If the lessons of history are clear, then why is the U.N. pushing for an “independent” science-led panel for AI in the first place? Perhaps member states are particularly committed to the purity of science on this important new issue set. But a more likely explanation is that in the midst of growing international tensions which intersect deeply with AI, it is easier to punt the hard issues to a panel of isolated, politically disempowered experts—and then ignore any inconvenient results they produce.
Admittedly, there are real challenges with combining science and politics. Scientific conclusions can be warped or watered down, which the IPCC has been accused of in the past. State involvement is also a slow, painful process. The IPCC’s comprehensive assessment reports take five to seven years each—an eternity in the world of AI. The U.N. will produce the most ambitious version of this kind of report, but we should at the same time make sure that it is not the only game in town.
Complementary processes that are more agile, focused, and scientifically independent should proceed in parallel. A still in-progress report on the safety of advanced AI, commissioned last November by 29 governments, is a prime example. Having several venues for scientists to collaborate creates redundancies, ensuring no single point of failure, dissenting voices can be heard, and scientific input can meet urgent policy demands. Some of this work could be handed over to a respected, technically competent international body such as the OECD.

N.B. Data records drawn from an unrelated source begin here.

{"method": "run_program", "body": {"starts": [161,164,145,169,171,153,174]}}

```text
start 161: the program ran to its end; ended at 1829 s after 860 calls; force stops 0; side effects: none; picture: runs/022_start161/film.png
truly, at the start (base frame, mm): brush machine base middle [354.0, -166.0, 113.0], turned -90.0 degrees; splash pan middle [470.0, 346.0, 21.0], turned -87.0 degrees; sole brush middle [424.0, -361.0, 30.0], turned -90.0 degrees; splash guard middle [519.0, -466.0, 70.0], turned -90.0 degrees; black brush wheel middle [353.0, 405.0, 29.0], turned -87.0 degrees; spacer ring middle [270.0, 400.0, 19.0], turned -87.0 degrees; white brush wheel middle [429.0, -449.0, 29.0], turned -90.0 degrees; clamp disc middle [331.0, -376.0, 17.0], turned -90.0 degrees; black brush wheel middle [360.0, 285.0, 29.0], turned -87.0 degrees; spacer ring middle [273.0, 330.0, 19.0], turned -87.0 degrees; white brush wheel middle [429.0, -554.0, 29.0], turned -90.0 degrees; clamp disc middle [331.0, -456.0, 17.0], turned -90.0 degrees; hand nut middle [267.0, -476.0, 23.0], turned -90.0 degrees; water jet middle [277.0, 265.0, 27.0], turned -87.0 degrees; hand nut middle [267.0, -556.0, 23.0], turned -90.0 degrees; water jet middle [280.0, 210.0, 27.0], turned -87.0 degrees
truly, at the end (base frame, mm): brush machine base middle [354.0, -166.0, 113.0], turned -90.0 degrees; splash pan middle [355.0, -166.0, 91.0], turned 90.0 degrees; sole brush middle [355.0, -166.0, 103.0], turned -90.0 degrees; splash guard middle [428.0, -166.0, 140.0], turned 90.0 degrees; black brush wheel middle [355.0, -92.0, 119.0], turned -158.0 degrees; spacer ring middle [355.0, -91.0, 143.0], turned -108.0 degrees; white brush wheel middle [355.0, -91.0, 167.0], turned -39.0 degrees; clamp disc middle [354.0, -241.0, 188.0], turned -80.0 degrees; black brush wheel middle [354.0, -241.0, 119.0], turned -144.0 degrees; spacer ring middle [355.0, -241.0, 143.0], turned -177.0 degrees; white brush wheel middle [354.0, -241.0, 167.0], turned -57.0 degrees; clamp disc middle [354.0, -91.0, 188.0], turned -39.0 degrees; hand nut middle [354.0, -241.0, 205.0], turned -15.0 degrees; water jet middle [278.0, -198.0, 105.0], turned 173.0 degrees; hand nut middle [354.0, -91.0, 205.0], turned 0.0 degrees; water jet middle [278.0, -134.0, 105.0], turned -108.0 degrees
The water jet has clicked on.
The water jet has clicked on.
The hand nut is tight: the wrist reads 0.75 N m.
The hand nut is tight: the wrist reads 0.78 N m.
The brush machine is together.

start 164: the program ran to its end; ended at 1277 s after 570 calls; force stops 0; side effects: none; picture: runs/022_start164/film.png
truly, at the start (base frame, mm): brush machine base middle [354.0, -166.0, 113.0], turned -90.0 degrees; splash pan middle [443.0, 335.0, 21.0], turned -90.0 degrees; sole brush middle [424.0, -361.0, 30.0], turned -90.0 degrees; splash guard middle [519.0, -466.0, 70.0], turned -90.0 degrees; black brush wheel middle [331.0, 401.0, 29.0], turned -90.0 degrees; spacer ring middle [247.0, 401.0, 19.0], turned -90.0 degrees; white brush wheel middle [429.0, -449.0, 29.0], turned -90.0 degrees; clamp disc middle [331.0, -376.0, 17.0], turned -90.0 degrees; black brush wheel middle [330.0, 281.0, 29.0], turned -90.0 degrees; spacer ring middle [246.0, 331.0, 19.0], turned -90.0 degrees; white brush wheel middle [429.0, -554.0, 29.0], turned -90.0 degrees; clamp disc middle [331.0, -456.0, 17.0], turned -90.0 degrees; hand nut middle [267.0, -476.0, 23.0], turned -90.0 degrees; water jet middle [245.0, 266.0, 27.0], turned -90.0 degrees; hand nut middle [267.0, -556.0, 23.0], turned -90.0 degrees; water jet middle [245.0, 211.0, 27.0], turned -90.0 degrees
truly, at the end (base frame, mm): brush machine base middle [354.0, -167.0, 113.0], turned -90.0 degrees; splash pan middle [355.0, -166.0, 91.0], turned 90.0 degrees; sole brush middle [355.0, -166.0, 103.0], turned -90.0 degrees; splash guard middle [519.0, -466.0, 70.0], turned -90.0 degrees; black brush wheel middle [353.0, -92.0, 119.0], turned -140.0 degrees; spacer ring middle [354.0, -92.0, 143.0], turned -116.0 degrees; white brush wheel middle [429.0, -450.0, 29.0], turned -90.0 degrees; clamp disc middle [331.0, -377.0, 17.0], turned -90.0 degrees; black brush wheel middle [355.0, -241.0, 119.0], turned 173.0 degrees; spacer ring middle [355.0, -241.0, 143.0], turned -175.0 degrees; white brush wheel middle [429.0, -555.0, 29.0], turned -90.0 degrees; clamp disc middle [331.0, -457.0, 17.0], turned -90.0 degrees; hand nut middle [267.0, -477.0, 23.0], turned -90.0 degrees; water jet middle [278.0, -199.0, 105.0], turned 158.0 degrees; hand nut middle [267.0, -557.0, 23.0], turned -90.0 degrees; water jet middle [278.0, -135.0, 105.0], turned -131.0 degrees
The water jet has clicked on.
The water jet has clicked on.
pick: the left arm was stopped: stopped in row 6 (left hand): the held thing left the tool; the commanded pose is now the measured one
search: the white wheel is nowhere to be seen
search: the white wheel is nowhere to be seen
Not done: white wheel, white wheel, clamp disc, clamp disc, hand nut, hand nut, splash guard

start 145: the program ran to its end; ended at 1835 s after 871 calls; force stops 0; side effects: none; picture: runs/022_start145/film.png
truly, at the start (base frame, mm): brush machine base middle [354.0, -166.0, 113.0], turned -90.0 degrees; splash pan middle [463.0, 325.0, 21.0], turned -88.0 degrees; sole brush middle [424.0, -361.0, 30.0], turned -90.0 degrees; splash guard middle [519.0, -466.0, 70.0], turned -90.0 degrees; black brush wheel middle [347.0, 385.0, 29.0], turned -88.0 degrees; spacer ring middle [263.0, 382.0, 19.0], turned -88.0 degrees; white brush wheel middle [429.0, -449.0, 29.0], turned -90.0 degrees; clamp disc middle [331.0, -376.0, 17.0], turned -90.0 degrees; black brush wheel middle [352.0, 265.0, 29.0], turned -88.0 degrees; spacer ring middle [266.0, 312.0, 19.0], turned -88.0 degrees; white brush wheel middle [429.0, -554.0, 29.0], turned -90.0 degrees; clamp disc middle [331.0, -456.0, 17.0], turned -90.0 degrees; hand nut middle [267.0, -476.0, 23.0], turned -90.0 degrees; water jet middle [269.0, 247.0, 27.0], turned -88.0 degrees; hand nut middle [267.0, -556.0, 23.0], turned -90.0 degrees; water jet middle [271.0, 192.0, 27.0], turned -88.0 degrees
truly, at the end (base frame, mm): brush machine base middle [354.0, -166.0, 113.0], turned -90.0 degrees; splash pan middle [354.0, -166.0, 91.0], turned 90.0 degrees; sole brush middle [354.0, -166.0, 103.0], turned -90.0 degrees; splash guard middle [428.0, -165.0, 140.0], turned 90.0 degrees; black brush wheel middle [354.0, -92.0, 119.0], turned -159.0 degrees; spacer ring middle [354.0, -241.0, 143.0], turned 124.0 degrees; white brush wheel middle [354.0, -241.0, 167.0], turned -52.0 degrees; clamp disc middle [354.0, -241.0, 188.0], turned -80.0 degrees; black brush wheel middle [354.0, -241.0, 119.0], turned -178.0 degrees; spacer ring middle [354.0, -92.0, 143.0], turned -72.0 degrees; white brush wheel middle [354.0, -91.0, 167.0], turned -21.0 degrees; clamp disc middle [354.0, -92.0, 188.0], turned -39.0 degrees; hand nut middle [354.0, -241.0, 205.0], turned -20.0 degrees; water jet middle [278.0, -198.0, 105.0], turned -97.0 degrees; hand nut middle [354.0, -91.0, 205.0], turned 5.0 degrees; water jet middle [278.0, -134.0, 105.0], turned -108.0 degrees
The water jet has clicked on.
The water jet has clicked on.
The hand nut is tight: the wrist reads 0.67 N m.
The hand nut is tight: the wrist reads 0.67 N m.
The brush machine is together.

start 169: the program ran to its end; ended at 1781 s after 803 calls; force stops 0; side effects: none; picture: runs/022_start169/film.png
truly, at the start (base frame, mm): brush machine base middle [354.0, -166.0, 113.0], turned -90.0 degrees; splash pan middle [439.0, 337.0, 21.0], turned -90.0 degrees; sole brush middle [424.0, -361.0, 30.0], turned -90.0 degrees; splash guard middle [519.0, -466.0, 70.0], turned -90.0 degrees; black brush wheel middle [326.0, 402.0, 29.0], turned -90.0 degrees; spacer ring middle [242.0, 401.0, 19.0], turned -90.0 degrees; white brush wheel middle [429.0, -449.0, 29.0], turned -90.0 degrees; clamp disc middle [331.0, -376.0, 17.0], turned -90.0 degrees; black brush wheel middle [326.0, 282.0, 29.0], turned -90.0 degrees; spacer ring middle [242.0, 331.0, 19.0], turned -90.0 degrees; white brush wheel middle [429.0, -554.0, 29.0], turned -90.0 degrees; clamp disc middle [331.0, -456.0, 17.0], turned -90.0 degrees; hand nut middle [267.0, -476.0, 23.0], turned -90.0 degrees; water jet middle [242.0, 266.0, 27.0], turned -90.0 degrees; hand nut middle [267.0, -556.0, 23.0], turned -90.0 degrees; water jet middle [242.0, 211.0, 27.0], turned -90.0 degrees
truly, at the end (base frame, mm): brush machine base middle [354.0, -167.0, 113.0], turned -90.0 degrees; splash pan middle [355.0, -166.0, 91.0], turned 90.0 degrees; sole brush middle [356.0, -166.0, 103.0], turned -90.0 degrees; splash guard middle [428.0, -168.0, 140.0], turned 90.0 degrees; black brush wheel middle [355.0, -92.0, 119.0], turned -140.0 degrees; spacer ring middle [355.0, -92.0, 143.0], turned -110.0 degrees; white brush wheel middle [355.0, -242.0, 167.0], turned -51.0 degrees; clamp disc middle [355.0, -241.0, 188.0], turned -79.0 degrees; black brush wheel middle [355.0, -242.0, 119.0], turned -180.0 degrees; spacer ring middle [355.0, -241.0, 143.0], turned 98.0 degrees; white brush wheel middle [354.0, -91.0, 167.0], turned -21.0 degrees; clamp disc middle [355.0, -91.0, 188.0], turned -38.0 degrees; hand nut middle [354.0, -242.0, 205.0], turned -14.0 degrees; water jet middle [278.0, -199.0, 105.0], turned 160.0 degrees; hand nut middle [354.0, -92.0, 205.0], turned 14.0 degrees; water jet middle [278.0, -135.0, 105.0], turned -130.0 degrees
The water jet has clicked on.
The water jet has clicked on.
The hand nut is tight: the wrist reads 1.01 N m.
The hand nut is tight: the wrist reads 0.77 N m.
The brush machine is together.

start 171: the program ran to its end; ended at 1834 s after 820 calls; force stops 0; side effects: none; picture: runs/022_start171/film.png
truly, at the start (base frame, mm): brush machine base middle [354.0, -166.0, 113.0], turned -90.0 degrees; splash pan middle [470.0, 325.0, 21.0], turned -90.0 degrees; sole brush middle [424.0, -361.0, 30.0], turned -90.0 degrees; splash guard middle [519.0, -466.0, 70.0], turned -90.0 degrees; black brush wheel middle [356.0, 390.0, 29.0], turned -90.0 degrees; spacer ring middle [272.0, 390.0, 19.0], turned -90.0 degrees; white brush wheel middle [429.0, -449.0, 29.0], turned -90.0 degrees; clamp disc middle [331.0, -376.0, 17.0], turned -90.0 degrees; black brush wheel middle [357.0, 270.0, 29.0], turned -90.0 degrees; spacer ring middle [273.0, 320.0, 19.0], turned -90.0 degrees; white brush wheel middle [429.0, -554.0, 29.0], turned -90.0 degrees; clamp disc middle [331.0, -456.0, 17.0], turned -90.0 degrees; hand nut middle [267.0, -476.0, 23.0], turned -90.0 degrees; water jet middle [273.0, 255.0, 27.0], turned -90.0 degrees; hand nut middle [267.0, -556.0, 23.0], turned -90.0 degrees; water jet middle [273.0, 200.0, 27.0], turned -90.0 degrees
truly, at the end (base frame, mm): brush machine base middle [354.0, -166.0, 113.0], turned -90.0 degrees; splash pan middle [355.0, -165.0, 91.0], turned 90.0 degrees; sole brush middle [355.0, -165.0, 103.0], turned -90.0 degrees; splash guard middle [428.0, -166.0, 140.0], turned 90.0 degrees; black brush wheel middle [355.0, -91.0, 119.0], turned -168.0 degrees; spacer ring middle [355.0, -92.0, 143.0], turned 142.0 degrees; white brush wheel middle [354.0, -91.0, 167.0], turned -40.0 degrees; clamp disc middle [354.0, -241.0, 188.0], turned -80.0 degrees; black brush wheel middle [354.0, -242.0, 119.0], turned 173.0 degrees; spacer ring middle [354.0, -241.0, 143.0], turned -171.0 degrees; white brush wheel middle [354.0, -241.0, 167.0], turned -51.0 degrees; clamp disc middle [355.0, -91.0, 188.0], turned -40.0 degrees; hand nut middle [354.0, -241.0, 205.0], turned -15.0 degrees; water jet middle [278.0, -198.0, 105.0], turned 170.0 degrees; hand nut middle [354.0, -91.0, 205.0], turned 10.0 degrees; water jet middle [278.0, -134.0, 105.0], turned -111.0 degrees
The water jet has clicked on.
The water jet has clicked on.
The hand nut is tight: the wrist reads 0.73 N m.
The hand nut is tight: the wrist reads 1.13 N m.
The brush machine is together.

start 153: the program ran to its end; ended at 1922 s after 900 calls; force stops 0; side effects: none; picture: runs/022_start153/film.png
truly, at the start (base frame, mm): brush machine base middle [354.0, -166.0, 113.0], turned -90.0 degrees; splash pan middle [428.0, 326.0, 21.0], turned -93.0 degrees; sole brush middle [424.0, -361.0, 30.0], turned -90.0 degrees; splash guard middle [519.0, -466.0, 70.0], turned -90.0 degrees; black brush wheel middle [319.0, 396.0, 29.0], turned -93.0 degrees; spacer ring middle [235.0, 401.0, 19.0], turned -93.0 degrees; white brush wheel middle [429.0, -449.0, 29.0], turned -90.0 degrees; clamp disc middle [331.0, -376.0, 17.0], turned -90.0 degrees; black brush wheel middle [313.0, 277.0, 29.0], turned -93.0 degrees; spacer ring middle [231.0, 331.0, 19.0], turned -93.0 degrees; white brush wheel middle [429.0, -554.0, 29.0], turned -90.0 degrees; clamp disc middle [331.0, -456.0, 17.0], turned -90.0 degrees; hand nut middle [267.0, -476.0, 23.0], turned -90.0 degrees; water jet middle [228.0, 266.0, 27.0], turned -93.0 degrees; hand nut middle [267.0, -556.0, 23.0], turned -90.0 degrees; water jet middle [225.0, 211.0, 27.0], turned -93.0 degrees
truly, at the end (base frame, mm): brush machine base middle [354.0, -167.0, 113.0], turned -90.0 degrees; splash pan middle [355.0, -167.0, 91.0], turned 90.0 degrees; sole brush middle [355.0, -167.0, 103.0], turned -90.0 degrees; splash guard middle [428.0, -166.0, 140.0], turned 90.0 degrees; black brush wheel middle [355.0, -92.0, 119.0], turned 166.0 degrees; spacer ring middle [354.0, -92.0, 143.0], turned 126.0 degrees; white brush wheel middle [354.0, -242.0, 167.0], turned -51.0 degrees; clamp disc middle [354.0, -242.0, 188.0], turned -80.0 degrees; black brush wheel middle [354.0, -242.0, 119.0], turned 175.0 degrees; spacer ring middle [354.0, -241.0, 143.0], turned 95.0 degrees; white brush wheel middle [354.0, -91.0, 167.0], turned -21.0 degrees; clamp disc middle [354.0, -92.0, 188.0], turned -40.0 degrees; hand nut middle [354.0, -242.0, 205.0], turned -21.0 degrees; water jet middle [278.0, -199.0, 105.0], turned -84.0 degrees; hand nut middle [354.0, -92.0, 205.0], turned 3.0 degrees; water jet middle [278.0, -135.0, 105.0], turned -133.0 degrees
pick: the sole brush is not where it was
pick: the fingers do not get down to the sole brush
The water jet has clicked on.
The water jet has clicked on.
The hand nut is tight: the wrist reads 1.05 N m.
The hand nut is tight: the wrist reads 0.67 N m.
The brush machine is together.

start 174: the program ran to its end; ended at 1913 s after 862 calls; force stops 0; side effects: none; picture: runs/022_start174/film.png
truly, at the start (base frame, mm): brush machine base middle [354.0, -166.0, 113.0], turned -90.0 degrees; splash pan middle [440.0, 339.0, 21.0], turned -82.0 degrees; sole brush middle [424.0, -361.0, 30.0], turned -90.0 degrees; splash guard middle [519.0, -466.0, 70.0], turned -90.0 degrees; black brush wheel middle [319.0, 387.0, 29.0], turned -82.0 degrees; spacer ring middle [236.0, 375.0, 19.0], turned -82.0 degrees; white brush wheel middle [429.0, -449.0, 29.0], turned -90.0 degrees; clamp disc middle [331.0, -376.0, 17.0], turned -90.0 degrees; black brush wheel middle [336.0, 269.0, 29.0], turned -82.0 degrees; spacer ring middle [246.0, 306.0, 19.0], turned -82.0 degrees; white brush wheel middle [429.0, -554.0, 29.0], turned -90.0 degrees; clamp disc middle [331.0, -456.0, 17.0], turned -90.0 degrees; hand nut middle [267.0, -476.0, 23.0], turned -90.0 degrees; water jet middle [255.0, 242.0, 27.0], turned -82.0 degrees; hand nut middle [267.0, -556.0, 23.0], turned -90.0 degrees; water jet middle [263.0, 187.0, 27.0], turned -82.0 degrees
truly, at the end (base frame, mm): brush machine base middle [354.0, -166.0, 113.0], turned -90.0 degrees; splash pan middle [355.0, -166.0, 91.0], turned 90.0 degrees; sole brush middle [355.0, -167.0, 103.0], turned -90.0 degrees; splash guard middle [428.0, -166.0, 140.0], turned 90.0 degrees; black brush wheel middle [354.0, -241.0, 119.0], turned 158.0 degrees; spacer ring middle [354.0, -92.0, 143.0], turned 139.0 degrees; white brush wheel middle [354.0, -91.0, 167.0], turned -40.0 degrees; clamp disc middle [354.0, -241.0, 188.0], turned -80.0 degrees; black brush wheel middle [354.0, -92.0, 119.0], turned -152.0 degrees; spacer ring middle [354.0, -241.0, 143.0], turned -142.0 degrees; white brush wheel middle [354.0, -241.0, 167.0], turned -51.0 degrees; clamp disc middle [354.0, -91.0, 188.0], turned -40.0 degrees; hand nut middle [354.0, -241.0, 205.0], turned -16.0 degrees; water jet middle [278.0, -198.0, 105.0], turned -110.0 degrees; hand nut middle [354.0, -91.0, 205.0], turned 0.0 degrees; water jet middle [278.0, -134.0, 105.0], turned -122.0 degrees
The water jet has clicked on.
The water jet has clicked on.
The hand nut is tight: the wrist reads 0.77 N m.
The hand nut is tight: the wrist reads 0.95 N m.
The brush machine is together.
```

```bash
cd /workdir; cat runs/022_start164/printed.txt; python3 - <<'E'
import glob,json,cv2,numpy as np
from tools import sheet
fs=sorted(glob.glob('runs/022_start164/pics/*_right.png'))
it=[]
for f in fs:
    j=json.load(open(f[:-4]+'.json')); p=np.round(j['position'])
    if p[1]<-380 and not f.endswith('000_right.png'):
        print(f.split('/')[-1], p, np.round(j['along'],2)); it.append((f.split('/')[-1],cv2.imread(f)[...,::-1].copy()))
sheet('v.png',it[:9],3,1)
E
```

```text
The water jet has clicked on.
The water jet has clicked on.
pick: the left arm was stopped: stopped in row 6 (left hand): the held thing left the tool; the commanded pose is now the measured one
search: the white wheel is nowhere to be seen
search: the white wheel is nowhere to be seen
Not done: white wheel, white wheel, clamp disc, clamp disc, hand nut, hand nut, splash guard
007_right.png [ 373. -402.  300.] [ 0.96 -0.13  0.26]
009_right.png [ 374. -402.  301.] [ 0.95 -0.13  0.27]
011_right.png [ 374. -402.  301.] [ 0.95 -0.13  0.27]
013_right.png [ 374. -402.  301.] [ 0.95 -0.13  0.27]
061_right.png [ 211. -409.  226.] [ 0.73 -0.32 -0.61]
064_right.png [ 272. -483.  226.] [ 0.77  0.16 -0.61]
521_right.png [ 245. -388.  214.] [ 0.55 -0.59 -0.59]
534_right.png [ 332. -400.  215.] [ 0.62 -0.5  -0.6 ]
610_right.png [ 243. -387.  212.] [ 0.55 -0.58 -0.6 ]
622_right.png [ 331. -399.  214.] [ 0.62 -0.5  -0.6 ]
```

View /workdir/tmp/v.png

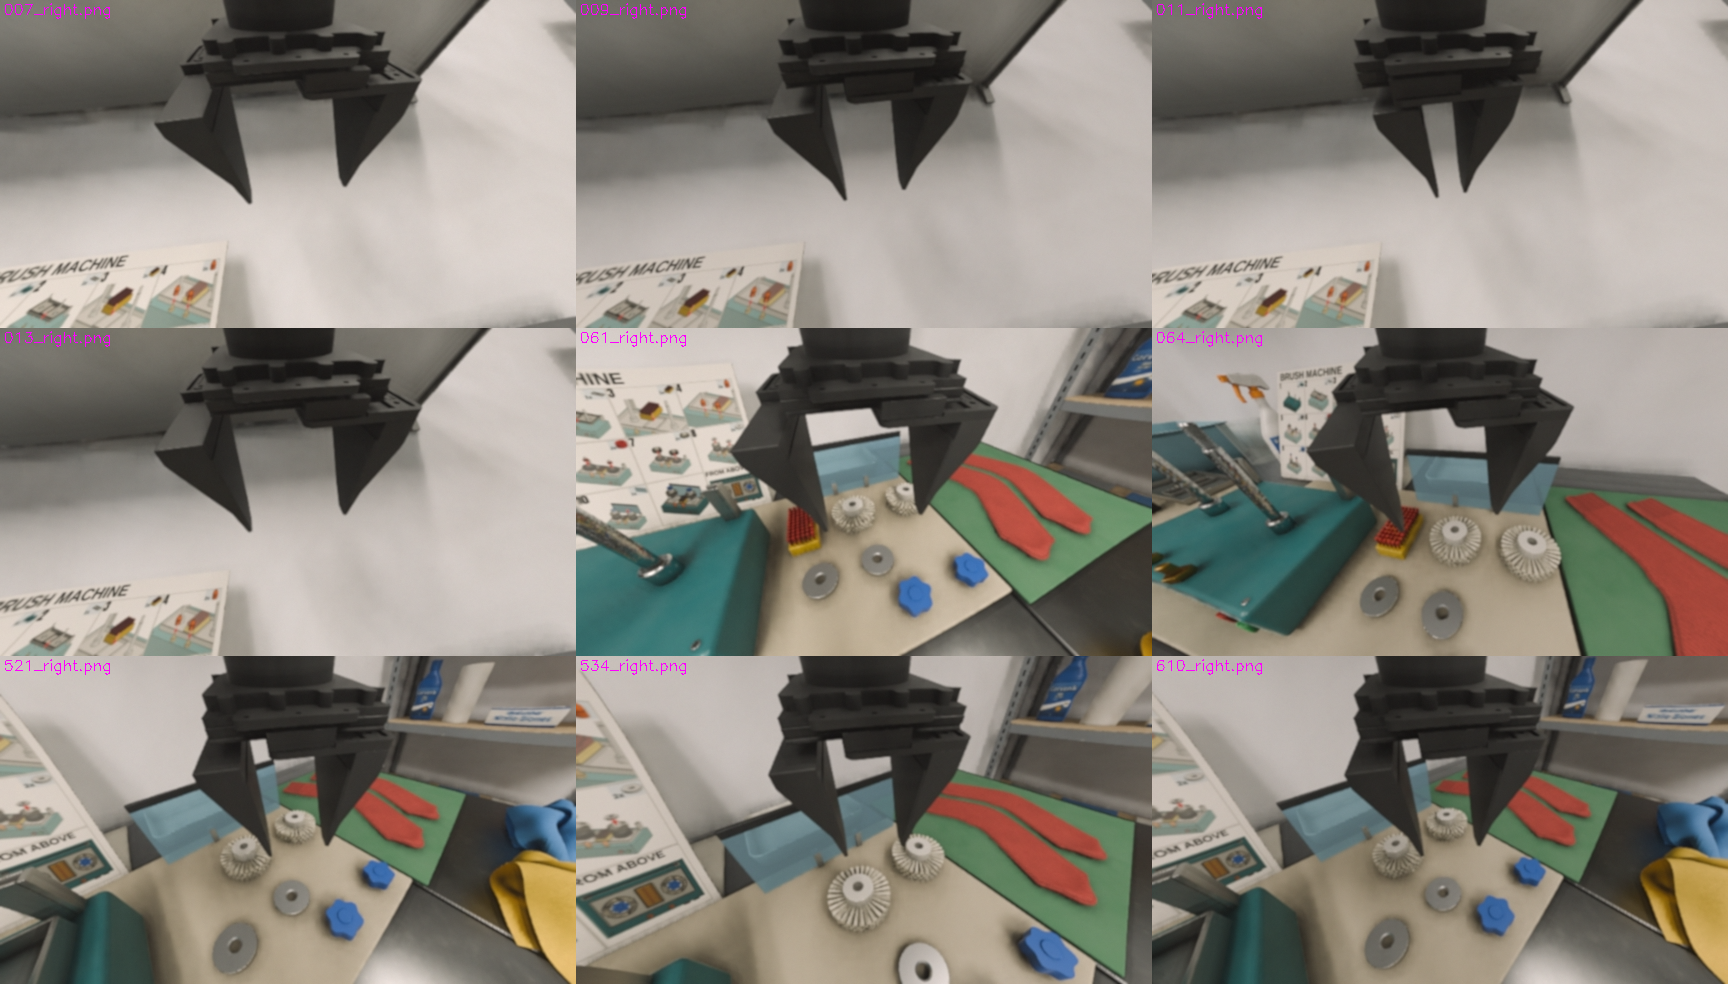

But as strange as this may sound to some, a slower, watered-down U.N. report may be just what the world needs. Concerted international action on AI governance will take political will, which demonstrably does not yet exist. Building global buy-in will inevitably demand patience. It need not be an exact copy of the IPCC—AI is a different set of problems, after all. But we simply can’t afford to ignore the lessons of the past. That would risk a botched process that must be reset again in a few years’ time.
It has been said that “war is too important to be left to the generals.” With AI, science is too important to be left to the scientists.